Asimov mostly threw away early drafts. Just a few survived. This collection is basically all we have to judge how his early works evolved. It consists of three items:

Grow Old With Me, the original version of Pebble in the Sky, never published in this form.
The End of Eternity, an unpublished 20,000 word short-story. It was extensively revised before appearing as the novel The End of Eternity.
Belief, two versions of a short story.

[edit] Grow Old With Me

This is a shorter and less elegant version of the book; set in the very early days of the Trantorian Empire whose eventual decline had been described in the Foundation novels. The plot is largely the same, though the chief villain is less developed.

Asimov also explains how he began with the idea that Earth was radioactive from an atomic war. As he learned more he got unhappy with the notion, reckoning that a war would not make the crust radioactive without also wiping out all life. Hence the revised notion in Robots and Empire.

[edit] The End of Eternity

A 25,000 word story that was extensively changed for the book-length The End of Eternity. It tells of an organisation of time travellers dedicated to the betterment of human history. But control brings problems, sometimes tragedies.

Elements of the later novel are there. But 'Andrew Harlan' was a merger of two different characters from the short story. The ending is quite different, and Asimov himself calls it weak. But if you've enjoyed the original, you may find the differences interesting.

[edit] Twin Eternities

The biggest difference is that Eternity doesn't end; it is heroically saved. The original story has Anders Horemm the technician who does the damage, and then Genro Manfield the historian who sets things right again. These were combined as 'Andrew Harlan' for the novel.
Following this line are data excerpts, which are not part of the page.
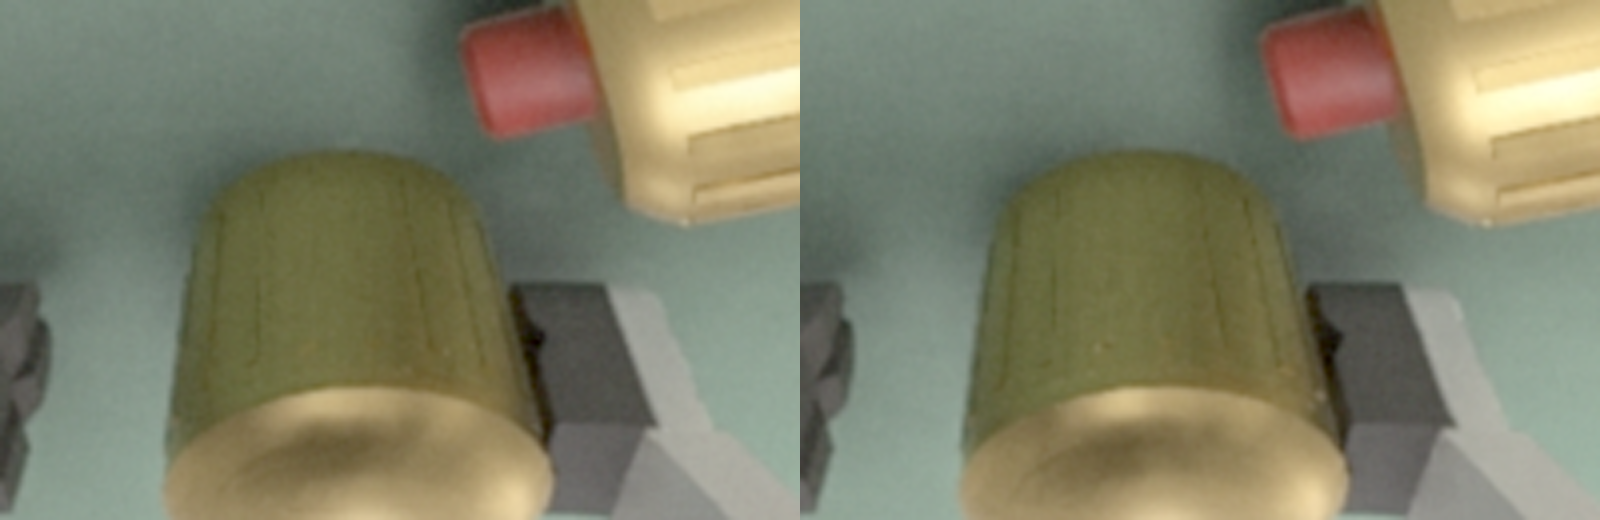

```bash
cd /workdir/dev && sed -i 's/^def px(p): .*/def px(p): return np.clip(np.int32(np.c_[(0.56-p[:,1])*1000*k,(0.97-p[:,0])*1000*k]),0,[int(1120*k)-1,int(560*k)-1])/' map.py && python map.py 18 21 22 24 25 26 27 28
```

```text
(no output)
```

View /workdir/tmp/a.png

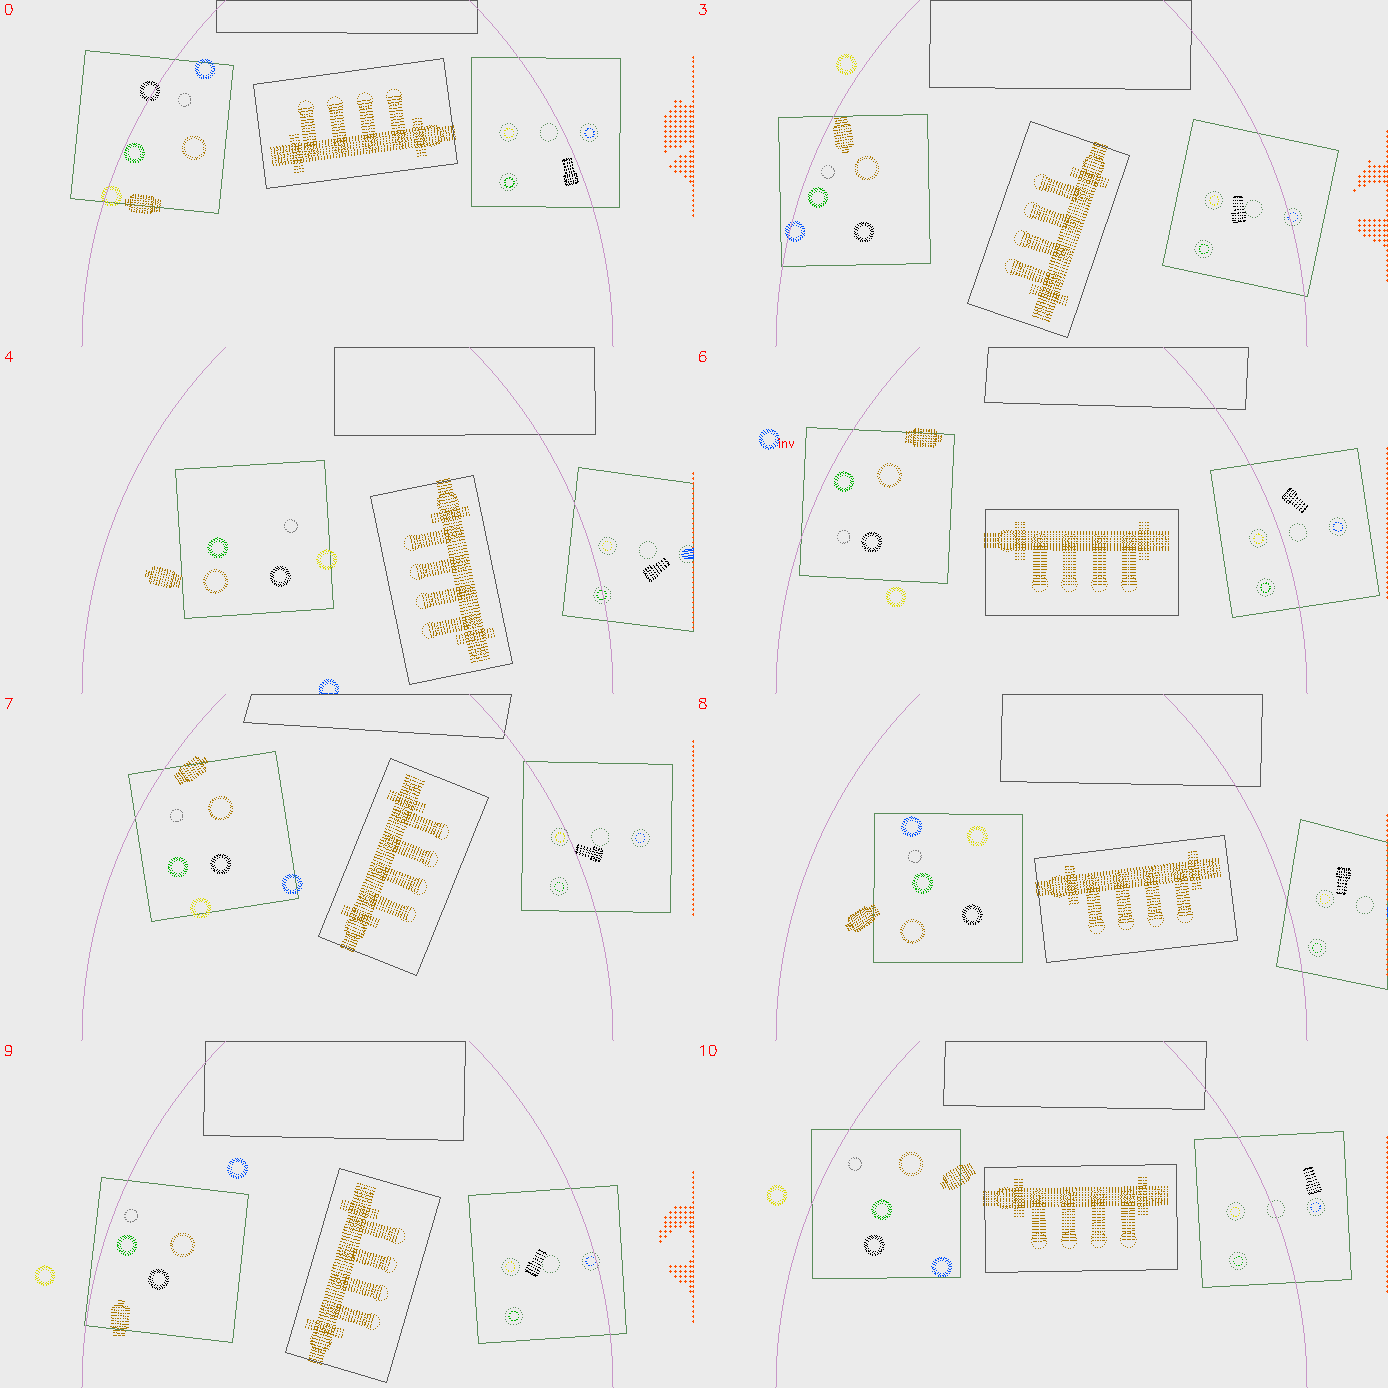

Anders Horemm has much the same relationship with Nöys Lambent, but she is no more than she seems. The reality-change removes the belief that 'Eternals' can grant eternal life. As a regrettable side-effect, Nöys Lambent vanishes. Horemm has a break-down, comes back as Twissell's technician. Like Harlan, he sabotages the trip into the past. But that is the end of his role.

Manfield has also had a bad experience - the unhappy liaison that is transferred to Twissell in the book version. But he stays loyal to Eternity, completing his mission to the past.

The history that Manfield's Eternity grew out matches our own history, with an atomic bomb in 1945. It is also a different future from that of the Galactic Empire, with humans remaining on Earth until the 'two hundred thousandth century' - 20 million years. The eventual fate of humans is left uncertain; perhaps they do colonise the galaxy.